Fences by August Wilson: Summary

At the beginning of the play, Troy, the central character of the play, goes to his house for drinking and talking to Bono his friend. It is their payday. Bono in the course of the talk tells Troy that he is cheating his wife Rose by having an affair with Alberta. Troy tells about his youth and his love for the baseball.

August Wilson (1945-2005)

He also mentions that he was not given an opportunity to play in the major leagues. When the black players are allowed in the games, he had grown old enough to play. Rose reminds him to build the remaining work of the fence.

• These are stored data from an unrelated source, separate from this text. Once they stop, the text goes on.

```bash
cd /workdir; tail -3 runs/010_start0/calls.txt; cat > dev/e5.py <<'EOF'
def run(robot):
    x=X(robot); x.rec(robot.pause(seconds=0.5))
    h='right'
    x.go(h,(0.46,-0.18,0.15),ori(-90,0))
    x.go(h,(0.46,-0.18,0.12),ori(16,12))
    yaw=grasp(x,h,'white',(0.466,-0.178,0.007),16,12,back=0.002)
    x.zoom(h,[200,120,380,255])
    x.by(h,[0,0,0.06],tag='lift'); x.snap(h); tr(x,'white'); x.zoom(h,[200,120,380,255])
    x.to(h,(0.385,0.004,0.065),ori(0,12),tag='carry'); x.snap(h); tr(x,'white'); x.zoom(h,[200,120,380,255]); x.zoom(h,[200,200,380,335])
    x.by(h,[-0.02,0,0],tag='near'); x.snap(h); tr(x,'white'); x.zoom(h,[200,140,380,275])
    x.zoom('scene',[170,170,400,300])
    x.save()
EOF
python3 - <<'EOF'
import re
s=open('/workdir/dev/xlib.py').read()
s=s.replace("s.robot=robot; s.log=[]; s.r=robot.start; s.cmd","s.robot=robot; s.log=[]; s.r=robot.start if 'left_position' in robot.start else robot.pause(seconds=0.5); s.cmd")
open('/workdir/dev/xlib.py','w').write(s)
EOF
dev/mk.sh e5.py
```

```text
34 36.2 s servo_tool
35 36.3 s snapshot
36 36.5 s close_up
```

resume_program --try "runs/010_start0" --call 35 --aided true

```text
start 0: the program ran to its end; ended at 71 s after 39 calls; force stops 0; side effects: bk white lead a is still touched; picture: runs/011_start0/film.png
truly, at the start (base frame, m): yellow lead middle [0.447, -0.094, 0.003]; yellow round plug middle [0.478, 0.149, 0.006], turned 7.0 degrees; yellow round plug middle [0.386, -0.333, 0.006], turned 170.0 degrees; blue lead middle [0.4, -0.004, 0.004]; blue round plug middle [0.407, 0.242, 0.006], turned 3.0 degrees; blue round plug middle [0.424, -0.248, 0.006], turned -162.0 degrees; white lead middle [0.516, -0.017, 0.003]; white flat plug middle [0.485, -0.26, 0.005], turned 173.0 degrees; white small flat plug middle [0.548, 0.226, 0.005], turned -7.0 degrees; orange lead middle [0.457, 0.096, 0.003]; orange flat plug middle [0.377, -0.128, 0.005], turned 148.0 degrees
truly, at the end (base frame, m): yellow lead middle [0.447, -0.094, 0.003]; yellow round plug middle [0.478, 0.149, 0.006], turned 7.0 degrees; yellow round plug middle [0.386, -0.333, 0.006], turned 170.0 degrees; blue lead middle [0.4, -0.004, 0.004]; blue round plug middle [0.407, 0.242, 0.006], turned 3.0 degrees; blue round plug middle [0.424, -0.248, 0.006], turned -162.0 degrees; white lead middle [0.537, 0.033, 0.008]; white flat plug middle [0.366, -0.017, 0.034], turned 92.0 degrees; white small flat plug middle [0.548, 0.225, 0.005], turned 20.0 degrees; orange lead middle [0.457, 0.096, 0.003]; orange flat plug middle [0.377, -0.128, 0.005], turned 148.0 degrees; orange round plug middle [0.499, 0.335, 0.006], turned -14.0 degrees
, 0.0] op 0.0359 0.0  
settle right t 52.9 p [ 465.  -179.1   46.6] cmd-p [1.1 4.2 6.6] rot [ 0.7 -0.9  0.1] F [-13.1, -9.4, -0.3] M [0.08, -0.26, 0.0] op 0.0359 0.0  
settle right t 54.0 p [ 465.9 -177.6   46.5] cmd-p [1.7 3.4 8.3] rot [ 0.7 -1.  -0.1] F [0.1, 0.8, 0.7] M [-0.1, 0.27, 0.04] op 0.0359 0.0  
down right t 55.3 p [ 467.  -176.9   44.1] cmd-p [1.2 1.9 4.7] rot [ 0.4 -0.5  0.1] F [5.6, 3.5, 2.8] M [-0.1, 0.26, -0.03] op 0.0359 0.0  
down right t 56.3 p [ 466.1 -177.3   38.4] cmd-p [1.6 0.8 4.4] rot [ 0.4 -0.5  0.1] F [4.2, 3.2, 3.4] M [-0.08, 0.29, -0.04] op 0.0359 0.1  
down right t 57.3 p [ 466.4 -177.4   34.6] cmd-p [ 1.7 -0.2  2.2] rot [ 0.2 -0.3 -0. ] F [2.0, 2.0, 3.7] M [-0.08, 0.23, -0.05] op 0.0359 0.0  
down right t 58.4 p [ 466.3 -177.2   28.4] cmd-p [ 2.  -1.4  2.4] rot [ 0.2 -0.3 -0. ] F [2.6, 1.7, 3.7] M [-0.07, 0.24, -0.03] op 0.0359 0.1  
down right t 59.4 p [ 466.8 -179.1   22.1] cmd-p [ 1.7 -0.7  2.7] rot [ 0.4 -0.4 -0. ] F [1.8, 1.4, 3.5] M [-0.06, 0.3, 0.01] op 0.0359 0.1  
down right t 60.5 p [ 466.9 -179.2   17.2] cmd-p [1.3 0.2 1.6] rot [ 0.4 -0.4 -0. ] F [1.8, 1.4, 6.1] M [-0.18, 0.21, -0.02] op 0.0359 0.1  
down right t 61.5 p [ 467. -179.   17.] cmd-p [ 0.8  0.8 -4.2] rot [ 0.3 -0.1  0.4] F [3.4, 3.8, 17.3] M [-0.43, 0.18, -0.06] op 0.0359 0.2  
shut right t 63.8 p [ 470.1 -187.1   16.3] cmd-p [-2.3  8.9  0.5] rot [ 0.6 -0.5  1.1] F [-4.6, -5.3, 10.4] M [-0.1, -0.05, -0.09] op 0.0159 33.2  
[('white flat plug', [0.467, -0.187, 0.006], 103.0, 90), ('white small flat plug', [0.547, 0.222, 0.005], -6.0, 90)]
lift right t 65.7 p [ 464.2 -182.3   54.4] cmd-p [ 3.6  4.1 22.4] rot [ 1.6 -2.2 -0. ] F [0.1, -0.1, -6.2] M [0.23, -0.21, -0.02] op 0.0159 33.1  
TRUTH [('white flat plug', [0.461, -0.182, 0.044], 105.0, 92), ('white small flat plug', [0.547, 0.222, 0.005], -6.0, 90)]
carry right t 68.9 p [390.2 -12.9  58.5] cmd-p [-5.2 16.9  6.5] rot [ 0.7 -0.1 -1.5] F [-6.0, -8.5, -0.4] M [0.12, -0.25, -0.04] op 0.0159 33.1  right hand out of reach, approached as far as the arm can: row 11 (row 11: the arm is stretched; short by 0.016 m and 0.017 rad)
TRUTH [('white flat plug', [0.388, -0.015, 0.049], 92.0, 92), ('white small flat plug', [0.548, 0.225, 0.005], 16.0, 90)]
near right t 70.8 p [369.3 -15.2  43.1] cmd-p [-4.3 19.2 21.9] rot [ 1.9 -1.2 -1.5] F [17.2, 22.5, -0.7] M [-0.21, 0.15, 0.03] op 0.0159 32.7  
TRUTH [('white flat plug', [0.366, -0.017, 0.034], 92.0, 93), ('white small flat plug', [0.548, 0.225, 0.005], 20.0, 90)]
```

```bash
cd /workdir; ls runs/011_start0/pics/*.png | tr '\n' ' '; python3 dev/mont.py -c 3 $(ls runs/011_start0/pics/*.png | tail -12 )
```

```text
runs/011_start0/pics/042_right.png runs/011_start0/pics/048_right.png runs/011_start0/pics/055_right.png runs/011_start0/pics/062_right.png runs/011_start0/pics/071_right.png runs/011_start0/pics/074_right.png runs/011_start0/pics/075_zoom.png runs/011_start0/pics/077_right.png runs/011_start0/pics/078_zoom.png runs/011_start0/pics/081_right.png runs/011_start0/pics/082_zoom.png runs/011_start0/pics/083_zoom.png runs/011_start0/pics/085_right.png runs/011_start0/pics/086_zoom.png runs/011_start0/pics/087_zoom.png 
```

While Troy and Cory are working on the fence, Cory tells Troy that he has resigned his job from the local grocery store as he is recruited into the football team by a college. He asks for the permission from his father to let him play as a coach from the North Carolina is coming to see him play. Troy rejects his plan and tells him to get his job back.

Troy is assigned as the first colored garbage truck driver in the city. On the other hand, Cory comes home infuriated knowing that Troy told the football coach that Cory could not play in the match. Troy bails his brother Gabriel from the jail. He tells Rose that in three weeks it will be decided whether to send Gabriel to asylum or not. Bono and Troy work on the fence. Troy confesses Rose about his affair with Alberta. Rose reacts saying that Troy can only take but not give. Troy grabs Rose's arm. Cory grabs Troy from behind. They fight and Troy wins.

After six months, Troy goes to hospital as Alberta is admitted at the hospital for childbirth. Rose tells Troy that he has mistakenly sent his brother Gabriel to the asylum as he could not read the paper and signed without knowing what was written. Alberta gives birth to the baby girl and dies. Troy brings home his baby, Raynell. Rose takes in Raynell as her own child, but refuses to be dutiful as Troy's wife.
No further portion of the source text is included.